Which brings me to my next point. At times, this quest feels odd and desperate. A sense of time urgency pressing upon something that is really emotionally and ethically complicated. Not surprisingly, at times, it just doesn’t feel right. Like we’re trying to force something that perhaps isn’t meant to happen. I don’t have any answers on why it’s not meant to be but the more we fail, the more I wonder – maybe we just need to accept it and move on?
And that’s what I’m struggling with. I know there are women who exhibit freakish endurance for growing or starting a family. They put their body through marathons of IVF cycles, interventions, testing. And they NEVER regret it. But right now – I can’t imagine going that far. Like the first time you realized you were signed up for an Ironman…I have to run HOW far after a 112 mile bike? Right now I can’t see how it’s going to happen. I can’t imagine that I will ever have that kind of emotional or physical fitness.
There are times I have felt comfortable with just accepting what my body is saying to me (we can’t do this, stop forcing it) and other times I found the competitive athlete inside of me fired up to do whatever it takes (never, ever give up!). One of my good friends went through this a few years ago and I stood on the sidelines watching her process test results and weekly doctor’s visits. Though they could have pursued any avenue to grow their family, at some point, they just gave up. My never-say-never attitude couldn’t understand that until I went through it myself. At what point do you accept that there is another path for you that doesn’t include a bigger family. At what point do you say, it’s time to walk a different path?
Through months of keeping quiet about his feelings over this, last week my husband finally said something: my midlife crisis is that I want more kids.
My heart broke.
When I heard this, I felt really selfish for thinking about giving up. And I felt like everything was my fault. There he was totally healthy, beaming with swimmers with excellent motility, heck, swimming fly no breath for 4K straight and I can’t do anything with them. So many times through all of this I have felt like an absolute failure. I’ve been successful at so many things in life – sports, business, keeping my house really, really clean – but in what matters most….I am one child away from a complete DNF. I’m so used to working hard, getting results, pushing, expecting excellence that it’s been frustrating to find no answers for this. But while sport is a metaphor for life but it is not real life. Sometimes even with hard work you don’t end up with your desired result. We can’t forget what every personal best requires: a little bit of luck and a lot of patience.
And so for now, I’m taking option 3: give it time. That’s right, I’m not going to do anything except wait until things settle, wait for clarity. It might take a week or maybe a few months. The one thing I don’t have right now is a lot of time but oddly enough – time is what I need.
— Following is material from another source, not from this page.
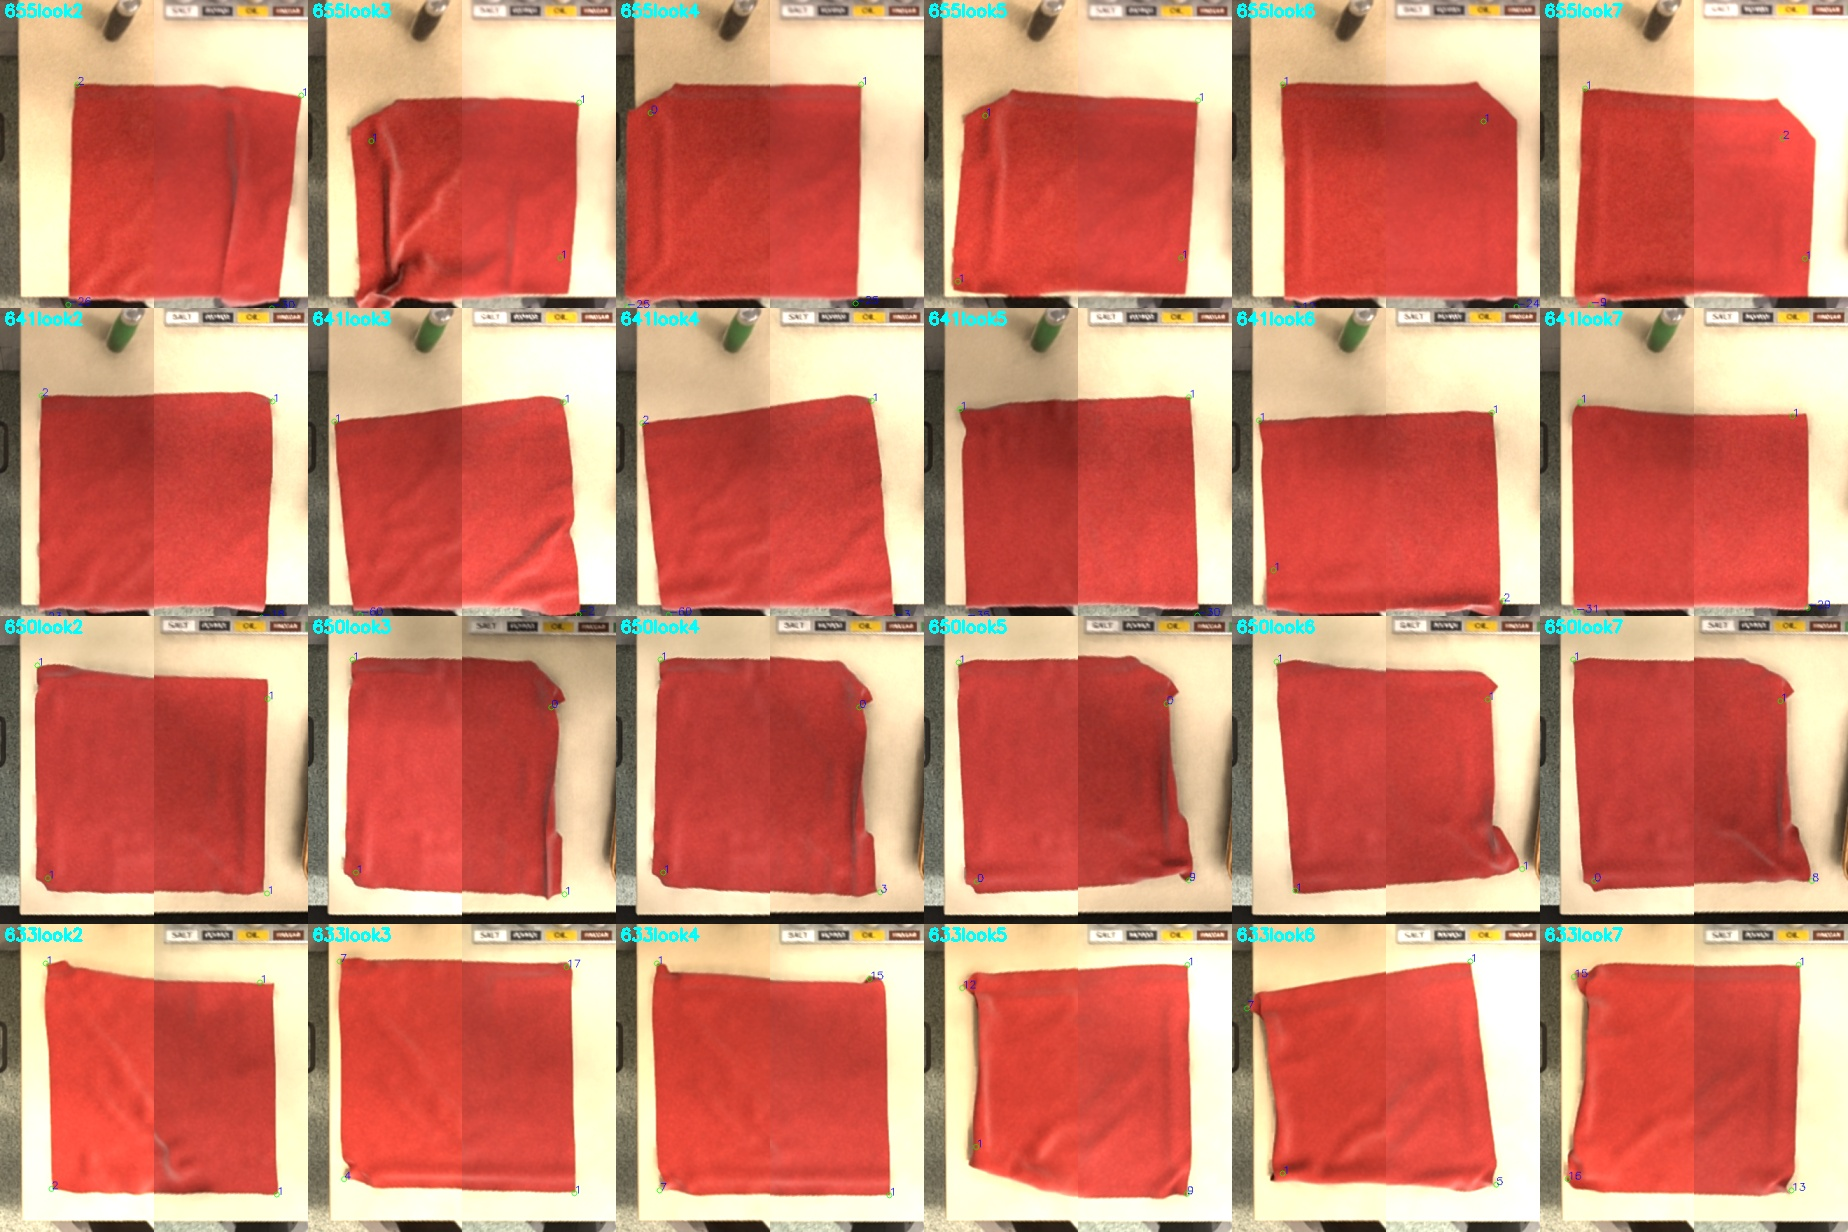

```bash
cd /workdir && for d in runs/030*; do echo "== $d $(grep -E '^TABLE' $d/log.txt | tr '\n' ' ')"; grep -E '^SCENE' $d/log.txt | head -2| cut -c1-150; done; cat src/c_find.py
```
According to the latest tests, I still have over 400 units of HCG in my body. Until that number falls below 25, for all technical purposes, I am still pregnant! Because of that, I feel like I’m at a dangerous junction of still being very emotionally connected to all of this and at risk of making a decision I might regret. Right now, I need to step back and find some clarity and peace in my body. No interventions, no drugs, no protocols. Just let things settle until a solution becomes clear.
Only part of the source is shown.